Gate News message, April 20 — Nvidia CEO Jensen Huang recently appeared on a prominent U.S. podcast to discuss American chip export restrictions, delivering sharp criticism of the policy during a heated exchange with host Dwarkesh Patel.
When asked whether the U.S. should relax chip export controls, Huang responded with unusual emotion, calling the rationale behind the restrictions “extremely stupid” and a classic “loser’s mentality.” He argued that China already possesses substantial computing resources and, despite Nvidia’s chips maintaining advantages in performance and efficiency, Beijing can develop advanced AI models through scaling compute capacity. Therefore, Huang contended, excluding Nvidia from the Chinese market would not prevent China’s AI development.
Huang emphasized the importance of a unified global technology ecosystem: “We want to ensure that all global AI developers build on the American technology stack, so that AI contributions and progress, especially open-source developments, flow back to the American ecosystem. Creating two separate ecosystems—one running only on foreign technology stacks and another running on American stacks as a closed system—would be extremely unwise and detrimental to the U.S.” He rejected the notion that competing in China would lead to market loss, stating, “Our market share is growing, not declining. You cannot claim that participating in the Chinese market means losing it; that logic doesn’t hold… you’re not talking to a loser.”
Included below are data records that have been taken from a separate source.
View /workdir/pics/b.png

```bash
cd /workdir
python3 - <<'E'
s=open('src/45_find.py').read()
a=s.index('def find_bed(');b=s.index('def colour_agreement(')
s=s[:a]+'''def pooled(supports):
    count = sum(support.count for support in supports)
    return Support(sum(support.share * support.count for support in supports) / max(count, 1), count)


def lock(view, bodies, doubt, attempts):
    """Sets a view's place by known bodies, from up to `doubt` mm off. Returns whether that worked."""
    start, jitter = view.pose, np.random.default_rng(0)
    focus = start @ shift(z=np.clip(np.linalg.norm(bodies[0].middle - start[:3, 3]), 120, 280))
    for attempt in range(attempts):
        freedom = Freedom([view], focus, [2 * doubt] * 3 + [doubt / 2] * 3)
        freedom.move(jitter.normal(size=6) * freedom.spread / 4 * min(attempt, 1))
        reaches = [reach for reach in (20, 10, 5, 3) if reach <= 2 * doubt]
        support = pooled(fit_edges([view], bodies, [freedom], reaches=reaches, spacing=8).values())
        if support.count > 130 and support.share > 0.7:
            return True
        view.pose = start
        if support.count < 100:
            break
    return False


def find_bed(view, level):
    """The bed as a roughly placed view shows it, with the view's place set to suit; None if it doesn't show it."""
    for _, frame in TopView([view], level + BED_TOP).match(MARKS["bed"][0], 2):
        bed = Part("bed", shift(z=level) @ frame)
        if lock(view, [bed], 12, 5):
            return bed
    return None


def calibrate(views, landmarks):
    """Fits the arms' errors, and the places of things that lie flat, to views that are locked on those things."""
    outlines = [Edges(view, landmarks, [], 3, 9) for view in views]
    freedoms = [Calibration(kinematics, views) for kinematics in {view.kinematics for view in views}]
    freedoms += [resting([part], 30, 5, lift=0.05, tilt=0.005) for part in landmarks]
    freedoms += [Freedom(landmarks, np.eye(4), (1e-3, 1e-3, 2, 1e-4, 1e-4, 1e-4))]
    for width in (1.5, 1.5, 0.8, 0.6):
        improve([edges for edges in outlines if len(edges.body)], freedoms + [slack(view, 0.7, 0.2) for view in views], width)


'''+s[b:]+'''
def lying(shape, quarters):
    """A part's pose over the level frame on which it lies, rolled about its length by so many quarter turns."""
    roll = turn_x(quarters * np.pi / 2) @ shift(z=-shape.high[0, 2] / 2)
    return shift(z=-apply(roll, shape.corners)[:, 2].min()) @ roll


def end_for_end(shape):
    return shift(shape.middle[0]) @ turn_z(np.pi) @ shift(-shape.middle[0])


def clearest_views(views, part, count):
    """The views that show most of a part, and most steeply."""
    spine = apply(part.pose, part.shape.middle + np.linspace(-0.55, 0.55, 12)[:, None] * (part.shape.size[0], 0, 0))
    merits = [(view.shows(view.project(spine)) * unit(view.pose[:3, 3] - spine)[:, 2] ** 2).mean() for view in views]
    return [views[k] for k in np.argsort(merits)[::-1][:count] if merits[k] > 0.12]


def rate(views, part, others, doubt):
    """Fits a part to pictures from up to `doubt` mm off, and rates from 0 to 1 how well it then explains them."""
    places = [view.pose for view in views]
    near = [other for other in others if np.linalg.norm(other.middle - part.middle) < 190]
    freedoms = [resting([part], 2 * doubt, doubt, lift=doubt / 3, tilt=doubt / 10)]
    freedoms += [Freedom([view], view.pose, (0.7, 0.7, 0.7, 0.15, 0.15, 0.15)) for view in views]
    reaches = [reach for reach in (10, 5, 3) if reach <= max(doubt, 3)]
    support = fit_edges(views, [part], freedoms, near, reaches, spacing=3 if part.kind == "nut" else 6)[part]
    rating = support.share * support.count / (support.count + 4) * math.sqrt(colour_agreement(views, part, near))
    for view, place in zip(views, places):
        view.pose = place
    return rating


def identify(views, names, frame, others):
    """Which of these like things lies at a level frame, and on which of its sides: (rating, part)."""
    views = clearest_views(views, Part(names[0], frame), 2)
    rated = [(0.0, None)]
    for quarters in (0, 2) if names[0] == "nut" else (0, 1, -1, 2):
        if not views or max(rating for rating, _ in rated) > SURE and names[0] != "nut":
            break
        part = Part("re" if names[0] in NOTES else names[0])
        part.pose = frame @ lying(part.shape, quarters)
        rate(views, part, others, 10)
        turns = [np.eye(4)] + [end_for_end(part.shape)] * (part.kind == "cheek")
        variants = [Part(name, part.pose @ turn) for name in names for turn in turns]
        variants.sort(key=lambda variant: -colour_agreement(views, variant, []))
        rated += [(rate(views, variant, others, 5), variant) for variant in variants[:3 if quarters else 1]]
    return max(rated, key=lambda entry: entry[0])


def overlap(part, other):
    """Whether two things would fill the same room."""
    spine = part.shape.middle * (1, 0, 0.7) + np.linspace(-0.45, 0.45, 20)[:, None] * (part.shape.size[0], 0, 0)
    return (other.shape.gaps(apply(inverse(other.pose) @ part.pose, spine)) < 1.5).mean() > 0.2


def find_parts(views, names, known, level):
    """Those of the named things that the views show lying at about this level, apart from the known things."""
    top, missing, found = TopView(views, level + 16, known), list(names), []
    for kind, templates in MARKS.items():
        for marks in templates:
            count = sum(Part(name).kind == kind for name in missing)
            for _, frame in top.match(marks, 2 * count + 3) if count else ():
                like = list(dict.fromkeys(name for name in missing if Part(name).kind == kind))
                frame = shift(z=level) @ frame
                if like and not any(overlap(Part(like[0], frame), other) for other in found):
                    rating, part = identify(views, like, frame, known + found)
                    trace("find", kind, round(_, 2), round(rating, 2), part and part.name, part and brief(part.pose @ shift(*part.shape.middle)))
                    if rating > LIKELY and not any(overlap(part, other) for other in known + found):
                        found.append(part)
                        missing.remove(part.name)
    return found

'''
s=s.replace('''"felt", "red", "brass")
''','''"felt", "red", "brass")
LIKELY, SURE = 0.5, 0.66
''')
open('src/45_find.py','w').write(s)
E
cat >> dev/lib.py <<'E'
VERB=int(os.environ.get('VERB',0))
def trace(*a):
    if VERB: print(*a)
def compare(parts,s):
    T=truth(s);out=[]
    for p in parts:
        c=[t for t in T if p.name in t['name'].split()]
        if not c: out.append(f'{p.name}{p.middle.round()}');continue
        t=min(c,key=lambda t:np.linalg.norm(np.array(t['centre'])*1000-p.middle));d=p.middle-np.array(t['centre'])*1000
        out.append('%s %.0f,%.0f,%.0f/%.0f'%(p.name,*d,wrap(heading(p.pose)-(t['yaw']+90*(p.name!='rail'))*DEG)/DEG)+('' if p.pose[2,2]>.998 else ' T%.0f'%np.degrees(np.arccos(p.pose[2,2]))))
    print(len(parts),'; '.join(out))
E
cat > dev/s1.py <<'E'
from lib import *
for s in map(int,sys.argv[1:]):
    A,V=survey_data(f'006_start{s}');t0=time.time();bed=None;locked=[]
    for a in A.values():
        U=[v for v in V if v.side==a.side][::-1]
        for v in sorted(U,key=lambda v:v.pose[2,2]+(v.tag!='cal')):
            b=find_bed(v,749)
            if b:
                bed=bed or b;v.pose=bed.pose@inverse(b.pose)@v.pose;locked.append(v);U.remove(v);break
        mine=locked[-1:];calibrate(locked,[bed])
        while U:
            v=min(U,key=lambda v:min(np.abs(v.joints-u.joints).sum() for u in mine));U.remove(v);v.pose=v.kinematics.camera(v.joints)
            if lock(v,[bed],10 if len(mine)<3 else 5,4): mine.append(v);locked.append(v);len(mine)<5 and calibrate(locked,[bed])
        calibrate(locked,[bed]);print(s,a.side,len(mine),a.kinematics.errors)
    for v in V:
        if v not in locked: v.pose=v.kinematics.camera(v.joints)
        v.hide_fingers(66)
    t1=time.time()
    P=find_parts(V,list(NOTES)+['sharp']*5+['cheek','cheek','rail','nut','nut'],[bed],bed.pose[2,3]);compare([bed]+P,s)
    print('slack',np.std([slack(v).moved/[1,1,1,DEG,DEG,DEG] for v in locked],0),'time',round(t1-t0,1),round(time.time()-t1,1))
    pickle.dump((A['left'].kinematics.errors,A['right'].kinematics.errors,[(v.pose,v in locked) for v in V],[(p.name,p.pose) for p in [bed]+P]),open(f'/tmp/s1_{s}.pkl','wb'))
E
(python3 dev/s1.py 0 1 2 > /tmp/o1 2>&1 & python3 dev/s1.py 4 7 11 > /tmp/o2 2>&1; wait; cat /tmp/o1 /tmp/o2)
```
Huang further explained that AI chip ecosystems are not easily disrupted like automotive or consumer electronics markets: “Computing ecosystems are complex. This is why x86 architecture has endured and why ARM maintains high stickiness. These ecosystems are difficult to replace, and migration costs are prohibitively high. Most enterprises won’t bear them.” He stressed that Nvidia’s responsibility is to continuously cultivate its ecosystem and drive technological progress to win in market competition.
When asked about Anthropic’s use of Google’s TPU and Amazon’s Trainium chips instead of Nvidia hardware, Huang acknowledged a strategic misstep: during Anthropic’s early days, Nvidia lacked the financial capacity to offer multi-billion-dollar equity packages like Google and AWS. He noted that venture capital firms would not invest $5-10 billion betting on a lab to become Anthropic, leaving startups with few options beyond aligning with tech giants. To avoid repeating this mistake, Nvidia subsequently invested in both Anthropic and OpenAI. Huang characterized Anthropic’s chip choices as “an exception, not a trend,” adding, “Without Anthropic, TPU and Trainium would have zero growth—100% of their adoption comes from Anthropic.”